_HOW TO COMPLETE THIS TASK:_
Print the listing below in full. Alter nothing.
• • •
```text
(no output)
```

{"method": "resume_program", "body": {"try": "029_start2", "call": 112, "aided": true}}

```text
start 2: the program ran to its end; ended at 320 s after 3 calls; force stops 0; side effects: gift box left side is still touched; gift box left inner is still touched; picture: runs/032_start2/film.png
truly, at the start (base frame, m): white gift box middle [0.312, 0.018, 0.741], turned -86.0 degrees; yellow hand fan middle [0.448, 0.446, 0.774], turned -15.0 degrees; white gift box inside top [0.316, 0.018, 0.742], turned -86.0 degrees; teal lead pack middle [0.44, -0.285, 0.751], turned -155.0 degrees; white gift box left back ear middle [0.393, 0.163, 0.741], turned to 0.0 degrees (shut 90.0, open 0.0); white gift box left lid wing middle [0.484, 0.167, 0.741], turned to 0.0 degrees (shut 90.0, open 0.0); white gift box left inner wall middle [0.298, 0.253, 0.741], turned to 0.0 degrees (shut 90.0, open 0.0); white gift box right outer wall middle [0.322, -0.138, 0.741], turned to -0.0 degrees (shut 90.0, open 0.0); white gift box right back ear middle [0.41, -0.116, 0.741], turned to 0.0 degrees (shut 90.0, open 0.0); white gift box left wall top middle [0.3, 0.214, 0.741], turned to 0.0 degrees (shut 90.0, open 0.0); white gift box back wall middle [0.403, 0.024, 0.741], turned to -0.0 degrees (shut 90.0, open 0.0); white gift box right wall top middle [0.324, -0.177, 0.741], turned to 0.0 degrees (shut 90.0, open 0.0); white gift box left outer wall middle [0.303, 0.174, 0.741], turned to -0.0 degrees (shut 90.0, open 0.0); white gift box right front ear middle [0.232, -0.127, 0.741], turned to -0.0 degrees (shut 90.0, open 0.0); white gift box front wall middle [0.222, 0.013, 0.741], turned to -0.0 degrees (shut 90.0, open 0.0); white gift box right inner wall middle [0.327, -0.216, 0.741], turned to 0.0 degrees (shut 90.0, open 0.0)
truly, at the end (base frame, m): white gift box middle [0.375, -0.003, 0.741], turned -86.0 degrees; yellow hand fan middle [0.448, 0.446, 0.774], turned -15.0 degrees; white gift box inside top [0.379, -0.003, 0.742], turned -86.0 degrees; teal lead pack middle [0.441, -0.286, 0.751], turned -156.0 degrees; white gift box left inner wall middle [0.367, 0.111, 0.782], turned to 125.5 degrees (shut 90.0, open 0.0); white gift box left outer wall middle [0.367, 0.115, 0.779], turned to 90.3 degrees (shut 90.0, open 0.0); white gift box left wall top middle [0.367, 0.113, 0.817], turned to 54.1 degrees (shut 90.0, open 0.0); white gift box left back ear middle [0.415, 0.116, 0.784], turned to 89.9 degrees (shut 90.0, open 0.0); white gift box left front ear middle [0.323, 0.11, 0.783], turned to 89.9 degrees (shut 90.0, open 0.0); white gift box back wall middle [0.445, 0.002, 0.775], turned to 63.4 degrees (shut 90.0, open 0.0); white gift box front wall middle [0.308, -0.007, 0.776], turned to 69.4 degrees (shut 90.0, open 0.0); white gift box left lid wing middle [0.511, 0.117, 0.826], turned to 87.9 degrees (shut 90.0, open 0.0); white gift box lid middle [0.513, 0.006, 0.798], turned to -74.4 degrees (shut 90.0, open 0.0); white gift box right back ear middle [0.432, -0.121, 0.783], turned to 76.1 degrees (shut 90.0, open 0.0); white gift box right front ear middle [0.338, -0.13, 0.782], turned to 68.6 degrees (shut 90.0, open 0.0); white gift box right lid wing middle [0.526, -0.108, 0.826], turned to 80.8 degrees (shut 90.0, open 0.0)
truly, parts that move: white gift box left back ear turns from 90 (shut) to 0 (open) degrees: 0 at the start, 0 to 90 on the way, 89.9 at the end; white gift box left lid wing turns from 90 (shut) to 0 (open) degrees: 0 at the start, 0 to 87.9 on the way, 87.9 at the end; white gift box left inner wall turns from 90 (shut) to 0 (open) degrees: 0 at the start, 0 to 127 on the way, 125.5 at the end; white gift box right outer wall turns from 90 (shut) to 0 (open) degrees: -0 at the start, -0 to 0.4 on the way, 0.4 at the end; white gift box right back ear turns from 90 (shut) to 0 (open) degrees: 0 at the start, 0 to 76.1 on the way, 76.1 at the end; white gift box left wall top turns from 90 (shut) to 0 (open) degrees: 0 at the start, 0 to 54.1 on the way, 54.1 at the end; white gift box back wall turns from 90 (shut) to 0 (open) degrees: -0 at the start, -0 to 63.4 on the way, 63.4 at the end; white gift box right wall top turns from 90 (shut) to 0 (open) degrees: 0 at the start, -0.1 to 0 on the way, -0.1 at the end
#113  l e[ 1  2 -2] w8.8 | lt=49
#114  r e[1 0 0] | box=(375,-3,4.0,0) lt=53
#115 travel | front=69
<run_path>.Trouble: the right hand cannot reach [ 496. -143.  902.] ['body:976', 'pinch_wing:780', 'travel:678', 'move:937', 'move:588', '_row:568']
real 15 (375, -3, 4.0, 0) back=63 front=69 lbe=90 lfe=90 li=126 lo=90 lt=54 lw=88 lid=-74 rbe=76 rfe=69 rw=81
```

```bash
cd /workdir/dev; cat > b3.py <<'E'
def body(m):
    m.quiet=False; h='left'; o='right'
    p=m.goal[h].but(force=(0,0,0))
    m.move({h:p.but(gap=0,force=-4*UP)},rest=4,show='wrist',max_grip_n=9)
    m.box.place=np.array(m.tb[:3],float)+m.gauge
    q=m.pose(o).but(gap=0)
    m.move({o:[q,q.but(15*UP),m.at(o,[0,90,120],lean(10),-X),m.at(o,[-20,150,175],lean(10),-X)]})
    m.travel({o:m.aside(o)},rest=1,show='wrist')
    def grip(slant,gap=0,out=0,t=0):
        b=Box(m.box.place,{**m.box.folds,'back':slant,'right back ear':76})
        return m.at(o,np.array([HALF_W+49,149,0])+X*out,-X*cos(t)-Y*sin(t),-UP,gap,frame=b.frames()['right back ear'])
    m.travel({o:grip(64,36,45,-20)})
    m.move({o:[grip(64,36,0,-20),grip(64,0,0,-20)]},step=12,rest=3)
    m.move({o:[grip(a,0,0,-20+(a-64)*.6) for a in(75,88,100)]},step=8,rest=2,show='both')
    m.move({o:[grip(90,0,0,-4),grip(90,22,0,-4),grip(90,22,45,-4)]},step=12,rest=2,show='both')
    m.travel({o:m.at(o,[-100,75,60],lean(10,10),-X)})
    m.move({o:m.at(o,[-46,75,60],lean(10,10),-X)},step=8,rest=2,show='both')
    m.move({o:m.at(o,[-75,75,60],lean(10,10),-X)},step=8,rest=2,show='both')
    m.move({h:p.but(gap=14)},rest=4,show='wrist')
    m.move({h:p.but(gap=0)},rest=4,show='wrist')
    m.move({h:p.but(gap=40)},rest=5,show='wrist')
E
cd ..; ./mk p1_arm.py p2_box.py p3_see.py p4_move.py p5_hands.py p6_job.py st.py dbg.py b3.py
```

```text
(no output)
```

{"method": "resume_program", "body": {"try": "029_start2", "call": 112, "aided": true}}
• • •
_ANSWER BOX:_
```text
(no output)
```

{"method": "resume_program", "body": {"try": "029_start2", "call": 112, "aided": true}}

```text
start 2: the program ran to its end; ended at 320 s after 3 calls; force stops 0; side effects: gift box left side is still touched; gift box left inner is still touched; picture: runs/032_start2/film.png
truly, at the start (base frame, m): white gift box middle [0.312, 0.018, 0.741], turned -86.0 degrees; yellow hand fan middle [0.448, 0.446, 0.774], turned -15.0 degrees; white gift box inside top [0.316, 0.018, 0.742], turned -86.0 degrees; teal lead pack middle [0.44, -0.285, 0.751], turned -155.0 degrees; white gift box left back ear middle [0.393, 0.163, 0.741], turned to 0.0 degrees (shut 90.0, open 0.0); white gift box left lid wing middle [0.484, 0.167, 0.741], turned to 0.0 degrees (shut 90.0, open 0.0); white gift box left inner wall middle [0.298, 0.253, 0.741], turned to 0.0 degrees (shut 90.0, open 0.0); white gift box right outer wall middle [0.322, -0.138, 0.741], turned to -0.0 degrees (shut 90.0, open 0.0); white gift box right back ear middle [0.41, -0.116, 0.741], turned to 0.0 degrees (shut 90.0, open 0.0); white gift box left wall top middle [0.3, 0.214, 0.741], turned to 0.0 degrees (shut 90.0, open 0.0); white gift box back wall middle [0.403, 0.024, 0.741], turned to -0.0 degrees (shut 90.0, open 0.0); white gift box right wall top middle [0.324, -0.177, 0.741], turned to 0.0 degrees (shut 90.0, open 0.0); white gift box left outer wall middle [0.303, 0.174, 0.741], turned to -0.0 degrees (shut 90.0, open 0.0); white gift box right front ear middle [0.232, -0.127, 0.741], turned to -0.0 degrees (shut 90.0, open 0.0); white gift box front wall middle [0.222, 0.013, 0.741], turned to -0.0 degrees (shut 90.0, open 0.0); white gift box right inner wall middle [0.327, -0.216, 0.741], turned to 0.0 degrees (shut 90.0, open 0.0)
truly, at the end (base frame, m): white gift box middle [0.375, -0.003, 0.741], turned -86.0 degrees; yellow hand fan middle [0.448, 0.446, 0.774], turned -15.0 degrees; white gift box inside top [0.379, -0.003, 0.742], turned -86.0 degrees; teal lead pack middle [0.441, -0.286, 0.751], turned -156.0 degrees; white gift box left inner wall middle [0.367, 0.111, 0.782], turned to 125.5 degrees (shut 90.0, open 0.0); white gift box left outer wall middle [0.367, 0.115, 0.779], turned to 90.3 degrees (shut 90.0, open 0.0); white gift box left wall top middle [0.367, 0.113, 0.817], turned to 54.1 degrees (shut 90.0, open 0.0); white gift box left back ear middle [0.415, 0.116, 0.784], turned to 89.9 degrees (shut 90.0, open 0.0); white gift box left front ear middle [0.323, 0.11, 0.783], turned to 89.9 degrees (shut 90.0, open 0.0); white gift box back wall middle [0.445, 0.002, 0.775], turned to 63.4 degrees (shut 90.0, open 0.0); white gift box front wall middle [0.308, -0.007, 0.776], turned to 69.4 degrees (shut 90.0, open 0.0); white gift box left lid wing middle [0.511, 0.117, 0.826], turned to 87.9 degrees (shut 90.0, open 0.0); white gift box lid middle [0.513, 0.006, 0.798], turned to -74.4 degrees (shut 90.0, open 0.0); white gift box right back ear middle [0.432, -0.121, 0.783], turned to 76.1 degrees (shut 90.0, open 0.0); white gift box right front ear middle [0.338, -0.13, 0.782], turned to 68.6 degrees (shut 90.0, open 0.0); white gift box right lid wing middle [0.526, -0.108, 0.826], turned to 80.8 degrees (shut 90.0, open 0.0)
truly, parts that move: white gift box left back ear turns from 90 (shut) to 0 (open) degrees: 0 at the start, 0 to 90 on the way, 89.9 at the end; white gift box left lid wing turns from 90 (shut) to 0 (open) degrees: 0 at the start, 0 to 87.9 on the way, 87.9 at the end; white gift box left inner wall turns from 90 (shut) to 0 (open) degrees: 0 at the start, 0 to 127 on the way, 125.5 at the end; white gift box right outer wall turns from 90 (shut) to 0 (open) degrees: -0 at the start, -0 to 0.4 on the way, 0.4 at the end; white gift box right back ear turns from 90 (shut) to 0 (open) degrees: 0 at the start, 0 to 76.1 on the way, 76.1 at the end; white gift box left wall top turns from 90 (shut) to 0 (open) degrees: 0 at the start, 0 to 54.1 on the way, 54.1 at the end; white gift box back wall turns from 90 (shut) to 0 (open) degrees: -0 at the start, -0 to 63.4 on the way, 63.4 at the end; white gift box right wall top turns from 90 (shut) to 0 (open) degrees: 0 at the start, -0.1 to 0 on the way, -0.1 at the end
#113  l e[ 1  2 -2] w8.8 | lt=49
#114  r e[1 0 0] | box=(375,-3,4.0,0) lt=53
#115 travel | front=69
<run_path>.Trouble: the right hand cannot reach [ 496. -143.  902.] ['body:976', 'pinch_wing:780', 'travel:678', 'move:937', 'move:588', '_row:568']
real 15 (375, -3, 4.0, 0) back=63 front=69 lbe=90 lfe=90 li=126 lo=90 lt=54 lw=88 lid=-74 rbe=76 rfe=69 rw=81
```

```bash
cd /workdir/dev; cat > b3.py <<'E'
def body(m):
    m.quiet=False; h='left'; o='right'
    p=m.goal[h].but(force=(0,0,0))
    m.move({h:p.but(gap=0,force=-4*UP)},rest=4,show='wrist',max_grip_n=9)
    m.box.place=np.array(m.tb[:3],float)+m.gauge
    q=m.pose(o).but(gap=0)
    m.move({o:[q,q.but(15*UP),m.at(o,[0,90,120],lean(10),-X),m.at(o,[-20,150,175],lean(10),-X)]})
    m.travel({o:m.aside(o)},rest=1,show='wrist')
    def grip(slant,gap=0,out=0,t=0):
        b=Box(m.box.place,{**m.box.folds,'back':slant,'right back ear':76})
        return m.at(o,np.array([HALF_W+49,149,0])+X*out,-X*cos(t)-Y*sin(t),-UP,gap,frame=b.frames()['right back ear'])
    m.travel({o:grip(64,36,45,-20)})
    m.move({o:[grip(64,36,0,-20),grip(64,0,0,-20)]},step=12,rest=3)
    m.move({o:[grip(a,0,0,-20+(a-64)*.6) for a in(75,88,100)]},step=8,rest=2,show='both')
    m.move({o:[grip(90,0,0,-4),grip(90,22,0,-4),grip(90,22,45,-4)]},step=12,rest=2,show='both')
    m.travel({o:m.at(o,[-100,75,60],lean(10,10),-X)})
    m.move({o:m.at(o,[-46,75,60],lean(10,10),-X)},step=8,rest=2,show='both')
    m.move({o:m.at(o,[-75,75,60],lean(10,10),-X)},step=8,rest=2,show='both')
    m.move({h:p.but(gap=14)},rest=4,show='wrist')
    m.move({h:p.but(gap=0)},rest=4,show='wrist')
    m.move({h:p.but(gap=40)},rest=5,show='wrist')
E
cd ..; ./mk p1_arm.py p2_box.py p3_see.py p4_move.py p5_hands.py p6_job.py st.py dbg.py b3.py
```

```text
(no output)
```

{"method": "resume_program", "body": {"try": "029_start2", "call": 112, "aided": true}}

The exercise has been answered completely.